The ABS has created some initial test estimates using Bayesian techniques on past survey data. This work compares the estimates that would have been produced using Bayesian techniques with the estimates that were produced using the existing estimation methods. For this initial work expectations were based on the previous history of the labour force series. The trend series estimate for the previous month has been used as the starting point for the expectation of what the current month estimate will be.

For example, the April 2015 trend series estimate of number of persons employed in April 2015 is 11,725,000. To produce a Bayesian estimate for May 2015, the expectation could be that the seasonally adjusted employment estimate will stay at a level of around 11,725,000 persons in May. This provides the central value for the prior distribution. To assess the impact of the Bayesian techniques, a range of values for the variance (or level of uncertainty) of the prior distribution is then considered. When the prior distribution has a large variance it indicates a high level of uncertainty, and survey data are given a high weight for the final estimate. When the prior distribution has a low variance, it indicates a high level of certainty, and less weight is given to the survey data. By controlling the variance of the prior distribution, it is possible to influence how much weight is given to the survey data, and so influence the extent to which prior information has on the final estimate.

This approach allows the impact of different scenarios to be assessed. The work shows that some volatility in the survey-based estimates is smoothed out, but also that, as would be expected when expectations are based solely on past history, the Bayesian estimate lags the survey-based estimate in showing sudden growth or sudden decline in the series.


CONCLUSIONS

The work performed to date has indicated that Bayesian techniques are a feasible approach, and has also emphasised the importance to the final result of appropriate specification of the uncertainty in prior information. An appropriate specification will reduce volatility in the estimates while retaining appropriate sensitivity to changes in labour market conditions.

More work will be done to try to incorporate a range of data sources (for example, surveys or taxation data) to produce more sophisticated estimates that more closely reflect the pre-existing expectations of likely estimate values prior to the release of survey results. Careful attention will be paid to what the different sources of data say about the labour force series, in order to determine an appropriate weighting of the different data sources. The aim will be to reduce the variability in estimates while maintaining a timely identification of turning points.

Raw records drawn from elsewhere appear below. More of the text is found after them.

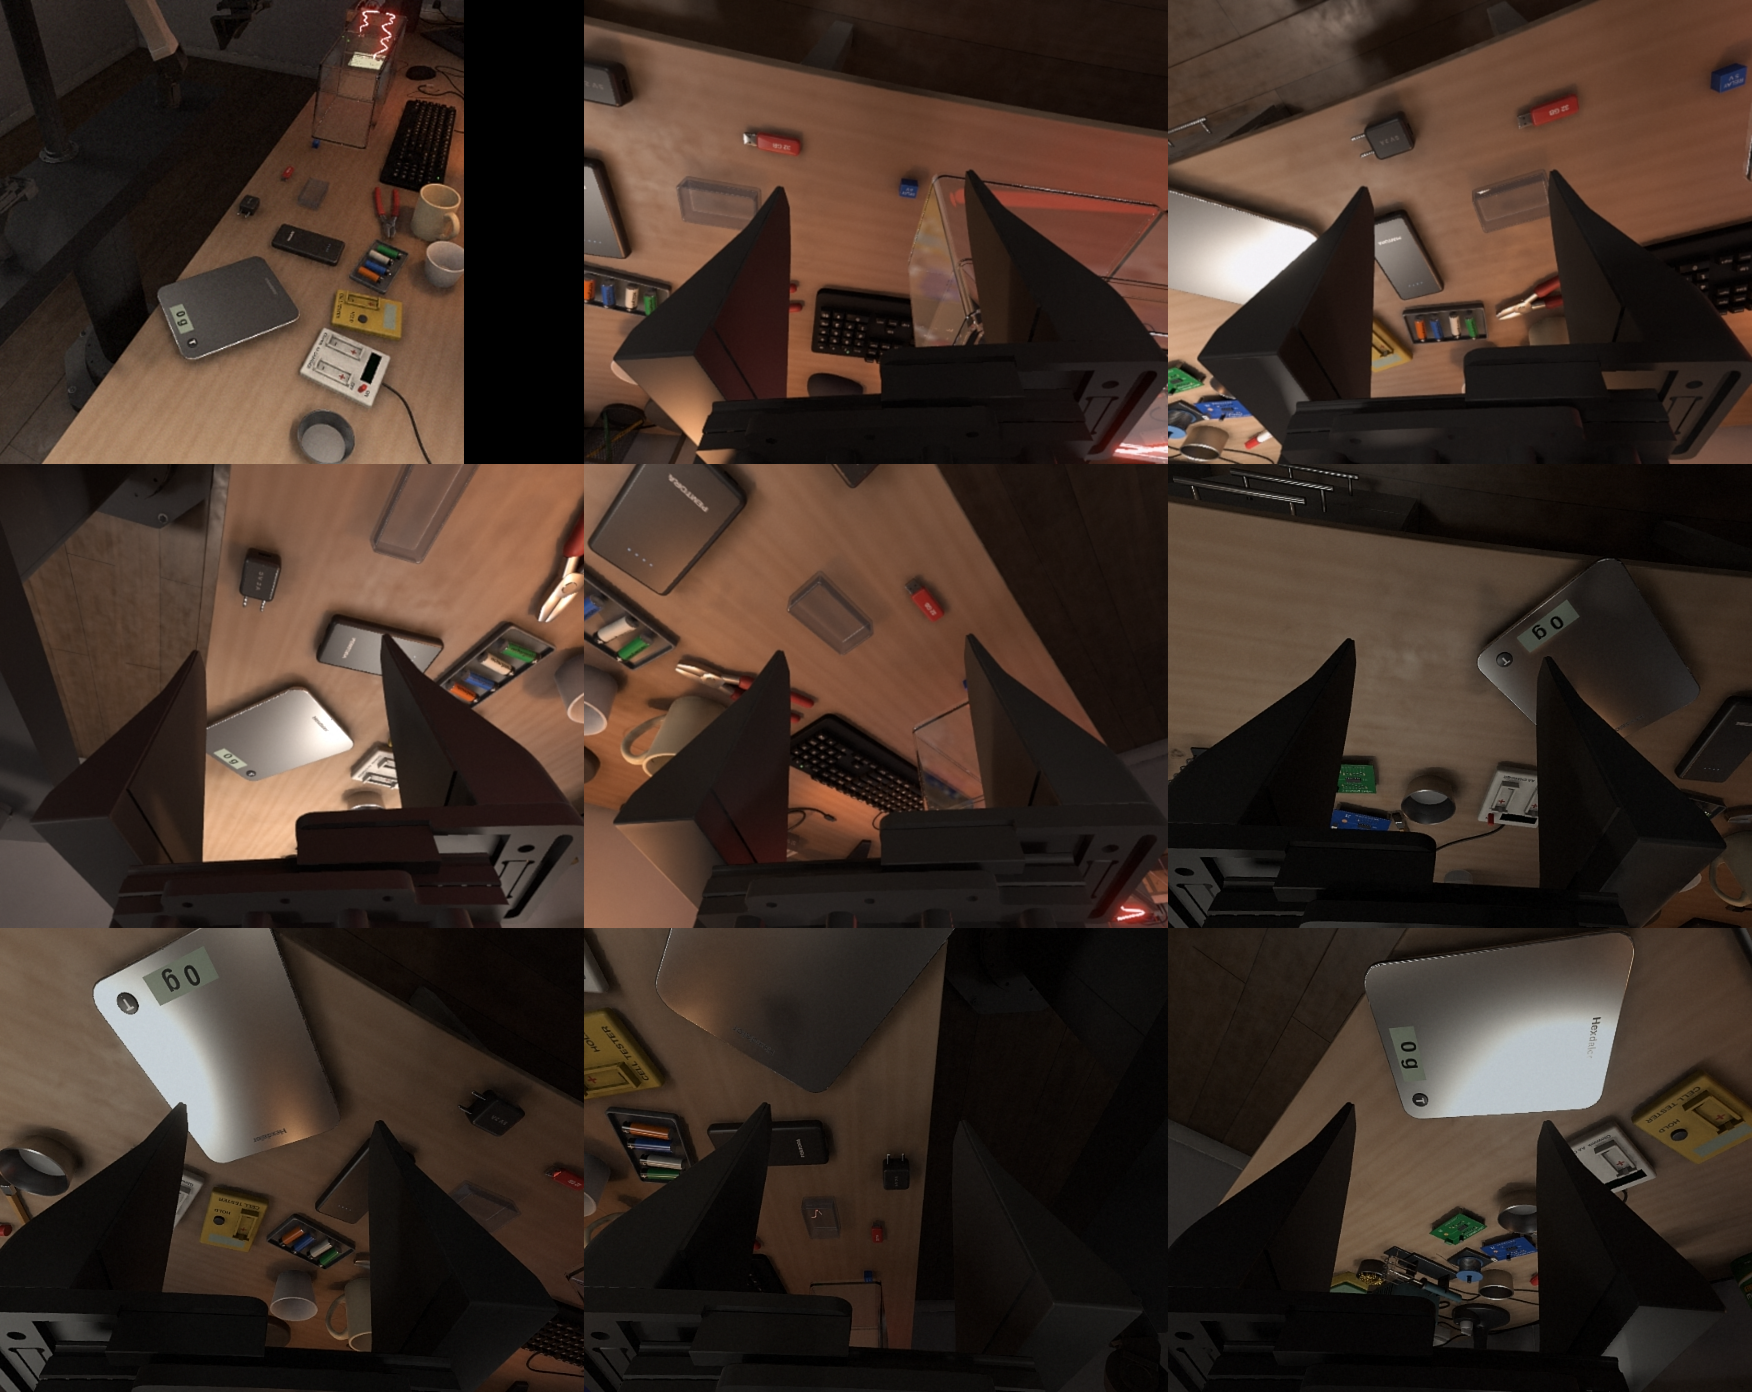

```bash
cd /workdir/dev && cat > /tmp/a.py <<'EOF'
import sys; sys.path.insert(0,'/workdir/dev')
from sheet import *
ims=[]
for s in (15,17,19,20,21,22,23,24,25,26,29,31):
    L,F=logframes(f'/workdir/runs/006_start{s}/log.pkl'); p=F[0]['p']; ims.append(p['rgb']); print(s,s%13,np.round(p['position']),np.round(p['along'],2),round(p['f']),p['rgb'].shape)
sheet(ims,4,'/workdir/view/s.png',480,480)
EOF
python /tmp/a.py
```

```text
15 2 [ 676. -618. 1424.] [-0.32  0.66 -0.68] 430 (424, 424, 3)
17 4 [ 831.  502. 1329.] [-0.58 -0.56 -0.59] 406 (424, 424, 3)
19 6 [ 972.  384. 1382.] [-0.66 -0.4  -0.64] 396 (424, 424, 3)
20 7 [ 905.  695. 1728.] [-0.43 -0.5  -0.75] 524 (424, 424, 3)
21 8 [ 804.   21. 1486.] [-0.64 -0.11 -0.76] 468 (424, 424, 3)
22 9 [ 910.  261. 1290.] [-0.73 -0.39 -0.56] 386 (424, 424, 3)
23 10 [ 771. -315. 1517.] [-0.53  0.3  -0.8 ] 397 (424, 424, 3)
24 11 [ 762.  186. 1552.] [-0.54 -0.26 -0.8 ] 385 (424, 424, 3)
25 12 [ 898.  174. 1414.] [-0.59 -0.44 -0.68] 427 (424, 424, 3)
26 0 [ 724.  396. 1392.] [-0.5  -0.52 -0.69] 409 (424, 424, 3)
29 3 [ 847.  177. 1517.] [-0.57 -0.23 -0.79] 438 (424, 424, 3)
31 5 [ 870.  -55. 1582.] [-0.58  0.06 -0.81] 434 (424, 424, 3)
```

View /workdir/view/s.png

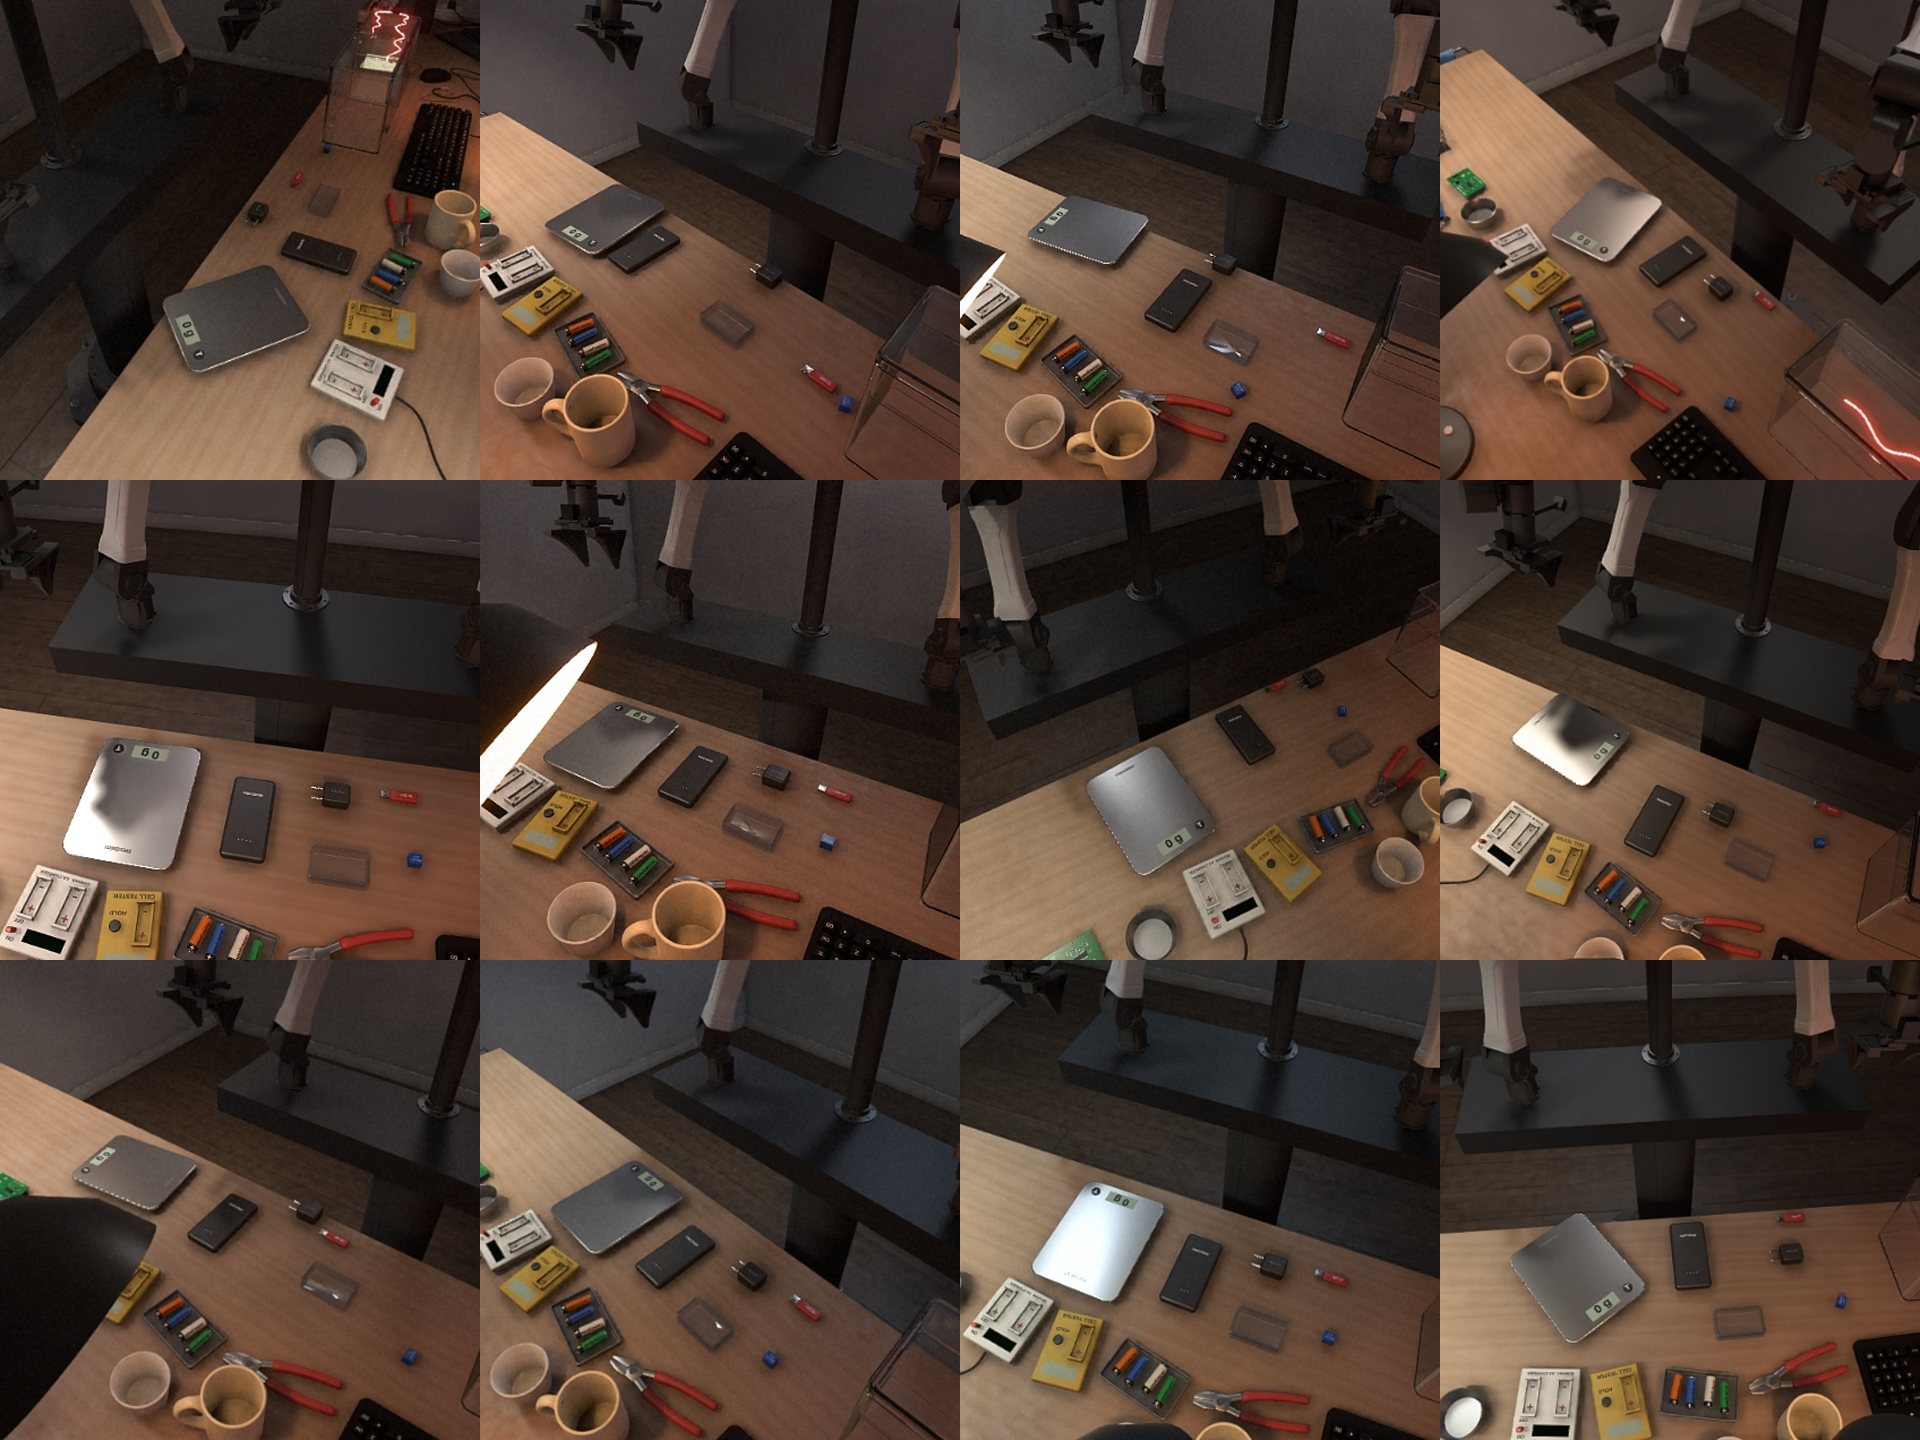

The basic Bayesian technique can also be extended to a Bayesian multiple regression method. This technique is another method of incorporating other sources of information such as economic indicators through regression models, while also taking advantage of prior information to deliver a final estimate.

The survey data themselves will continue to be a very important source of information when using Bayesian techniques. These data directly measure the labour force characteristics of the survey sample, and are the most current source of data available. With the Labour Force Survey having a good sample design, the survey results will continue to be assigned a high weighting in the production of estimates in any trial of the Bayesian techniques.

The ABS is consulting with academics and stakeholders, including the Labour Statistics Advisory Group, to identify sources of information that can be used for these Bayesian techniques.

The ABS will continue to use the current composite estimator methodology for the Labour Force Survey and considerable additional work is required before the Bayesian techniques can be considered a viable alternative. No changes will be made to the estimation methodology for labour force statistics without consultation, and if any change is proposed it will be notified well in advance of implementation.

A further update on this research will be provided in the November 2015 issue.